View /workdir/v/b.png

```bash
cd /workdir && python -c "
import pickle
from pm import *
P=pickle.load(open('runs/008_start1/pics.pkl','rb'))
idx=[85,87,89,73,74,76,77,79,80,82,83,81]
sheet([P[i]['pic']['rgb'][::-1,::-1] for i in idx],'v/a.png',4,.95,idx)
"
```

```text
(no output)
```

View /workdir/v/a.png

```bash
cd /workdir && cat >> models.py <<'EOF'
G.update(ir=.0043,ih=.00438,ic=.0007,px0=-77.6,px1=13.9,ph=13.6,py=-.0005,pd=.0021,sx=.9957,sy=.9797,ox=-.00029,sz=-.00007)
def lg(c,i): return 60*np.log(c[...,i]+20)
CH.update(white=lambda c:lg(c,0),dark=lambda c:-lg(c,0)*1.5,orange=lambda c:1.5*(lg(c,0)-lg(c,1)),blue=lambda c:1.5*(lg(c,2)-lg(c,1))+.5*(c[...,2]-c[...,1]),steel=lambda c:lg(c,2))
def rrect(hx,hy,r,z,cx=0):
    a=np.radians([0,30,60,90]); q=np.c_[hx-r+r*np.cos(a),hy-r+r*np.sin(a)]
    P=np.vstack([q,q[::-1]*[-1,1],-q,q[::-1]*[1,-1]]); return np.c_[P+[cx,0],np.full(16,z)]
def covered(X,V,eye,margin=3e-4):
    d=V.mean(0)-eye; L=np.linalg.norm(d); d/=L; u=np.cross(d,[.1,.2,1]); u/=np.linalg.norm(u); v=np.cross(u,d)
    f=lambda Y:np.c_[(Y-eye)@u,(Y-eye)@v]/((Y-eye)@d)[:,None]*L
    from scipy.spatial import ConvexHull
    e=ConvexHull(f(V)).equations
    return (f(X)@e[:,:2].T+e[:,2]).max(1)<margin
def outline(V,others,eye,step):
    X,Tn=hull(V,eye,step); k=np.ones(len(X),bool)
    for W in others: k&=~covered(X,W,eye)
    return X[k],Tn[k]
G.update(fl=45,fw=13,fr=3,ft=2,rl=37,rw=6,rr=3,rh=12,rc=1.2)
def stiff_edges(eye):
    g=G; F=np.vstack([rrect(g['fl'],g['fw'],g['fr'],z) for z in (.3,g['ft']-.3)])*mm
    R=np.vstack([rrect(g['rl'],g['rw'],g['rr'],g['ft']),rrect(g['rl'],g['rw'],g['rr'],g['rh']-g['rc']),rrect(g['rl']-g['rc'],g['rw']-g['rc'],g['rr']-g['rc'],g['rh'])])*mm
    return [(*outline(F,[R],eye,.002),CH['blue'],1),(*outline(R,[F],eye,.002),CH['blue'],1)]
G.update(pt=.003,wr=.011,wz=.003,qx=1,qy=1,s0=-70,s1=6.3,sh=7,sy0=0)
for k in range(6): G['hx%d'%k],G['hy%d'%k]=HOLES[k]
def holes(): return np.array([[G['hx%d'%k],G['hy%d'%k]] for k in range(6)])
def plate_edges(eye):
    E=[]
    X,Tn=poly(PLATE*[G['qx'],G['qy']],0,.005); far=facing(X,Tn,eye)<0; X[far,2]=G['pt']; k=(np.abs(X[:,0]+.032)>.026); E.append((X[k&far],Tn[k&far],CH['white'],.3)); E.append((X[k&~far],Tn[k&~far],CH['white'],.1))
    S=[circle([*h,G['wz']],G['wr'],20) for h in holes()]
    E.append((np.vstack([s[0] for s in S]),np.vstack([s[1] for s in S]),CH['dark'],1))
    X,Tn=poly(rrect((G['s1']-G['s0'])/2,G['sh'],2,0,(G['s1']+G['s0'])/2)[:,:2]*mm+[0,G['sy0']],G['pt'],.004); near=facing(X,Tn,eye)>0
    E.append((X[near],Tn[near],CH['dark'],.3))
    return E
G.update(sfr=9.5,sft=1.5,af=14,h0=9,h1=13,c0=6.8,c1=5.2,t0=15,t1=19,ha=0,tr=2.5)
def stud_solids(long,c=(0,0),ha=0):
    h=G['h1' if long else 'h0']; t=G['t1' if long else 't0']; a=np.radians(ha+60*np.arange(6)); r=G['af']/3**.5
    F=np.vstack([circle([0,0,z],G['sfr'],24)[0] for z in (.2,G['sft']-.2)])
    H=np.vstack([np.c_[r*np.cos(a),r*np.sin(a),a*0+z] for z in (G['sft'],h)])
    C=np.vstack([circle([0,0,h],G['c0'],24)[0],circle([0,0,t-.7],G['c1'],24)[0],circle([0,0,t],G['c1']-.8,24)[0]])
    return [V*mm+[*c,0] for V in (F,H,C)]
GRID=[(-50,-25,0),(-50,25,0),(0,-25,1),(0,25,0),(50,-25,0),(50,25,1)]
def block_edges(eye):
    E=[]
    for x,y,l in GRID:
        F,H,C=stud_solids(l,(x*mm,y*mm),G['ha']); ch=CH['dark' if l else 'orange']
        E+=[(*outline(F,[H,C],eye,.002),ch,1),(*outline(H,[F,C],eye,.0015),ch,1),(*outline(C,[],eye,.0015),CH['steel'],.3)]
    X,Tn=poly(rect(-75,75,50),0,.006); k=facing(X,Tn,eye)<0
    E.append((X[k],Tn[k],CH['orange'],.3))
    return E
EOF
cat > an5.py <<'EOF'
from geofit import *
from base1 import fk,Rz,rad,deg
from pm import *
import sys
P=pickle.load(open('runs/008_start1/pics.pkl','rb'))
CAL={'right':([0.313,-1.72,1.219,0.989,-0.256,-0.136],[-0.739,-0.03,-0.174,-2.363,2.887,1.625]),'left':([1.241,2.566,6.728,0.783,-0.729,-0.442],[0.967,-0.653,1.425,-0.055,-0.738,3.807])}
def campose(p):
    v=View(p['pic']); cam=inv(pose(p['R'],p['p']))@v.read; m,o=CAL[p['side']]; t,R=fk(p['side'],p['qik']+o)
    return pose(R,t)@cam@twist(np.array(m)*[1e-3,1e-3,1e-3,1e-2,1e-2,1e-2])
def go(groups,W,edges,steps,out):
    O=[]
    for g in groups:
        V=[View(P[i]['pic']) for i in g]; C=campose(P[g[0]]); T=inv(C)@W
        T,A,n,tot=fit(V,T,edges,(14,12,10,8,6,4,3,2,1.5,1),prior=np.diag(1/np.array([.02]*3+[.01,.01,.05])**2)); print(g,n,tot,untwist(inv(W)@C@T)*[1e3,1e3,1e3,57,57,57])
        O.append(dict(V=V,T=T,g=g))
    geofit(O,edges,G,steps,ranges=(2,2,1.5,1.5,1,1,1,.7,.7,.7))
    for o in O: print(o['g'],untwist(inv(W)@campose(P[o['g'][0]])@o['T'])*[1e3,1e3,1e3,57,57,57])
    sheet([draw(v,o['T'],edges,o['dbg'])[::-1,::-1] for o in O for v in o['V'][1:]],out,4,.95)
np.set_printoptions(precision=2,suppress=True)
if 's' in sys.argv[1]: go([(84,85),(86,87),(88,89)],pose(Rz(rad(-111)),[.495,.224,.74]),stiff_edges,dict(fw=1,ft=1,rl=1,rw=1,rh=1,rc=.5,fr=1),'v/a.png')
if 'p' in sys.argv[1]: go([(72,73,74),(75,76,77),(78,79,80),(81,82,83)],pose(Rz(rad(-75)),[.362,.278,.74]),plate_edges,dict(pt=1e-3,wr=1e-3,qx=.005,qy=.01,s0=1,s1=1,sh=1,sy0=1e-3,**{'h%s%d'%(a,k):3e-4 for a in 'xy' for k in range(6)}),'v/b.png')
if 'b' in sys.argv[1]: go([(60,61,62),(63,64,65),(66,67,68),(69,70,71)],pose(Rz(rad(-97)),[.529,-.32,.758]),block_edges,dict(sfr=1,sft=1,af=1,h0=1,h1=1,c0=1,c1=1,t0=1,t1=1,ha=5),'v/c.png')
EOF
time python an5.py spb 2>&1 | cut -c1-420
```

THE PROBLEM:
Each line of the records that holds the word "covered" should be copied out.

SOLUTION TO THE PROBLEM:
def covered(X,V,eye,margin=3e-4):
    for W in others: k&=~covered(X,W,eye)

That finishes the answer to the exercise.